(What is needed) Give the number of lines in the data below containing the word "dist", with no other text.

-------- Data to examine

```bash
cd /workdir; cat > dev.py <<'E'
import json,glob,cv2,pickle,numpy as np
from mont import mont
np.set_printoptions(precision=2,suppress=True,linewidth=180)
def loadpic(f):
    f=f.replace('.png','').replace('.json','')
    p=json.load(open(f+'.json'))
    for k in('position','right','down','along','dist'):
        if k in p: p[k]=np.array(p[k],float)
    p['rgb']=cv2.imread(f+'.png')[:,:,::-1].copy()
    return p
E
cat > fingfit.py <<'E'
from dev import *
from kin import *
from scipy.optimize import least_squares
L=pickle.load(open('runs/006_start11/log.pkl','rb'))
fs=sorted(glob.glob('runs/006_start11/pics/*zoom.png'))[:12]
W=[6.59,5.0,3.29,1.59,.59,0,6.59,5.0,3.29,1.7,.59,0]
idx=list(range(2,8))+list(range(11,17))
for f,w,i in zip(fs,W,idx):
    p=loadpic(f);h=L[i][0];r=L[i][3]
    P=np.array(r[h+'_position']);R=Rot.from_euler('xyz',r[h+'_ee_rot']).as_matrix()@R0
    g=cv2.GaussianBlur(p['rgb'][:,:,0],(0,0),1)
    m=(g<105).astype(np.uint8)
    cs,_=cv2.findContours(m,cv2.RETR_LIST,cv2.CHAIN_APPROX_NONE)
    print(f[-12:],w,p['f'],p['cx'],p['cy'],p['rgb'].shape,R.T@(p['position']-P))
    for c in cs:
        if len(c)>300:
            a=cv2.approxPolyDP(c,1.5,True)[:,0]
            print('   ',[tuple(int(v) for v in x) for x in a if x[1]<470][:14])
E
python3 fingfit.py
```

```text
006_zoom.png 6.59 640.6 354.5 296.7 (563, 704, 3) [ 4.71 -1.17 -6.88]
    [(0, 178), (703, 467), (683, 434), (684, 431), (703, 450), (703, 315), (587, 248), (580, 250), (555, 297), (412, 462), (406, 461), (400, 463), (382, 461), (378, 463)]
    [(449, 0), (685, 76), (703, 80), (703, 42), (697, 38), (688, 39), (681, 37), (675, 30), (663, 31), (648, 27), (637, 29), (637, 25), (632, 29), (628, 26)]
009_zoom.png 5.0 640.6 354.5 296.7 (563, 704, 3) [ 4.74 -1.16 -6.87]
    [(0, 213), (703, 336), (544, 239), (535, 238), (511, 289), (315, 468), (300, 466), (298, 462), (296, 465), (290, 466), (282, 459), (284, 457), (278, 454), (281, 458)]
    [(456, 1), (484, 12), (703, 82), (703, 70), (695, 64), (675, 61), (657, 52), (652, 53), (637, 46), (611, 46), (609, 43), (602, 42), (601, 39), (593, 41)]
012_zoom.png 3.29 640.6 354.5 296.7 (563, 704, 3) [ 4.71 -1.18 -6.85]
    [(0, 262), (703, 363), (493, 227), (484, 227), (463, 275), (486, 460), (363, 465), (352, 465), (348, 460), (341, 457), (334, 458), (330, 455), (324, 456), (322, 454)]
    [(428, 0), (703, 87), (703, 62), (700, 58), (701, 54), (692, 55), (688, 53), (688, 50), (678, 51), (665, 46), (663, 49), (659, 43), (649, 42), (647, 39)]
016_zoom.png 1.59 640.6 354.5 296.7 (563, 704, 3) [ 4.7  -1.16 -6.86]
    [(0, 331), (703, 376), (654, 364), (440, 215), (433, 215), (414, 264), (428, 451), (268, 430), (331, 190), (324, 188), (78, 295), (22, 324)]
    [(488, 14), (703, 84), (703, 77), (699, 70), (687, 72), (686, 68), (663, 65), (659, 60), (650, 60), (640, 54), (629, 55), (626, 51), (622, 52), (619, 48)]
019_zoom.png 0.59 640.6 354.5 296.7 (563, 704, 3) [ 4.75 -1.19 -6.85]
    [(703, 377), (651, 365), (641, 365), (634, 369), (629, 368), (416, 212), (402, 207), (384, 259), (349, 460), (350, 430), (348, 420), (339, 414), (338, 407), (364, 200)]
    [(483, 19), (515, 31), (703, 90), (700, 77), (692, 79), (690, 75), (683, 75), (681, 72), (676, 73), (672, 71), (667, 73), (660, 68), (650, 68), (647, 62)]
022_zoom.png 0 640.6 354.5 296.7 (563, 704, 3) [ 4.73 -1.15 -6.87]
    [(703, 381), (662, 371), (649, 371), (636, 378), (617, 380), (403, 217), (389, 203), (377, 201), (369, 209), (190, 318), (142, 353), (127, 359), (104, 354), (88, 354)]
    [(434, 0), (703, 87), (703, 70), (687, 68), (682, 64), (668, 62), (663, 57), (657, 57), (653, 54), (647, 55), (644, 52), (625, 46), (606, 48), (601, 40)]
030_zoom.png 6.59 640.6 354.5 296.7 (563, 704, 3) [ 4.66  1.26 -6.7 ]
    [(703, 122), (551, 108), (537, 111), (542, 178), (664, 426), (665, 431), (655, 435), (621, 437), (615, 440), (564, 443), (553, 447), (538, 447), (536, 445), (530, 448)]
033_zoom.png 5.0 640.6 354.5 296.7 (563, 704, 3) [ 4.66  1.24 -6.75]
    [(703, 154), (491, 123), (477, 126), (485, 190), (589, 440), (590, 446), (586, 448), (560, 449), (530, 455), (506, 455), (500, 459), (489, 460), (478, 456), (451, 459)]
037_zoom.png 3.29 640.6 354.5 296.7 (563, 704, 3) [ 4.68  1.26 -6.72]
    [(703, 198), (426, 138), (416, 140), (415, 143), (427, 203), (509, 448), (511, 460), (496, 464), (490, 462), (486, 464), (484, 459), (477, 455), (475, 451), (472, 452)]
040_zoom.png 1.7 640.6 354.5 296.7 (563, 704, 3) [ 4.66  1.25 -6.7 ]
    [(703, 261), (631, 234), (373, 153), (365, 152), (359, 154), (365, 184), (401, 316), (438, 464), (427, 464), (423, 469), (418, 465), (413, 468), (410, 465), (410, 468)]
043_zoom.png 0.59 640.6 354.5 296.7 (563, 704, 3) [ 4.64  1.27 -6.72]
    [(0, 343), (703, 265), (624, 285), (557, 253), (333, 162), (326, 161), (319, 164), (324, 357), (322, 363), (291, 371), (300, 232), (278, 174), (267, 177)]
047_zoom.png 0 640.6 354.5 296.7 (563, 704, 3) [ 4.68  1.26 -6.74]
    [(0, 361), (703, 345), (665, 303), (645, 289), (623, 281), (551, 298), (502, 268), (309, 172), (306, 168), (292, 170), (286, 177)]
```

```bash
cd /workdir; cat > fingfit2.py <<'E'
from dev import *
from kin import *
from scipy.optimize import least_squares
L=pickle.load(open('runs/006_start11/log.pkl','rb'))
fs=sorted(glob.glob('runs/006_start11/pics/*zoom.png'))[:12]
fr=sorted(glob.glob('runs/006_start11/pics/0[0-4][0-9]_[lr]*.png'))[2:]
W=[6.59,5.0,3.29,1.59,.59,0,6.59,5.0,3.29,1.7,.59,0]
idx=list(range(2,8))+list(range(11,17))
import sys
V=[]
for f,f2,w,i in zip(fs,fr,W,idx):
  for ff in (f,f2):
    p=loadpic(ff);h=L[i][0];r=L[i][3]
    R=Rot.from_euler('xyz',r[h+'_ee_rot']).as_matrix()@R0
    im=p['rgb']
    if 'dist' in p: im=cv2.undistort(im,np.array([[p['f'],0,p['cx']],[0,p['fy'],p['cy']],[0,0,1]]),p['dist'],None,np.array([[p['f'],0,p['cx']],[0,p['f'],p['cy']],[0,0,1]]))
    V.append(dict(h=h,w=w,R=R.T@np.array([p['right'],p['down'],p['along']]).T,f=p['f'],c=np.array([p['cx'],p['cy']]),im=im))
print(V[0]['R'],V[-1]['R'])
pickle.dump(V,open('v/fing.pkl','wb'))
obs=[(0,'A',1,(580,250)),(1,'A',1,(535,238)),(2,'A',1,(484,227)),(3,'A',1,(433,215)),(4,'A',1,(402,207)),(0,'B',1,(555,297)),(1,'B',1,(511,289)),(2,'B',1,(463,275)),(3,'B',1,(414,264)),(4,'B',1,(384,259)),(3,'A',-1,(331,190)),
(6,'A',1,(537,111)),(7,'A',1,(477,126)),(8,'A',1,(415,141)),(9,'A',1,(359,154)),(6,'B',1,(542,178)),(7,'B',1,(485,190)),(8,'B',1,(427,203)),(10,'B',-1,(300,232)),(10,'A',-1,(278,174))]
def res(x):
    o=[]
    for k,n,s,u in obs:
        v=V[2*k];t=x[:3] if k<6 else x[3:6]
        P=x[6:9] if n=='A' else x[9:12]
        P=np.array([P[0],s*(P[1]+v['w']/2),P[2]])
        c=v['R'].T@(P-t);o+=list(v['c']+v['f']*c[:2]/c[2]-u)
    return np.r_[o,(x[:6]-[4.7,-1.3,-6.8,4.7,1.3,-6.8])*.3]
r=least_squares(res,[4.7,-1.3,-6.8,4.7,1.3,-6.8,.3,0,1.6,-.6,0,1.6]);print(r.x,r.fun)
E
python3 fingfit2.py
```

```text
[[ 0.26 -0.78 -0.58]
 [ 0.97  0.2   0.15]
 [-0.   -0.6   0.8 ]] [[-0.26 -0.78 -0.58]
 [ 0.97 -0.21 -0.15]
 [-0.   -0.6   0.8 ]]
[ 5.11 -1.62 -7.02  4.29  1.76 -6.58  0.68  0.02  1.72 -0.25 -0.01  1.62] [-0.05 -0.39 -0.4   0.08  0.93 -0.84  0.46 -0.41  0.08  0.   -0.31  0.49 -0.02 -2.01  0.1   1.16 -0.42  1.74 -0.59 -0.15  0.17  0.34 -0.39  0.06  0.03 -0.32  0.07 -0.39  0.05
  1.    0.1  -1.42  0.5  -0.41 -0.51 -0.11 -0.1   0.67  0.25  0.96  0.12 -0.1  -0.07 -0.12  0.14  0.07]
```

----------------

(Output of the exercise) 2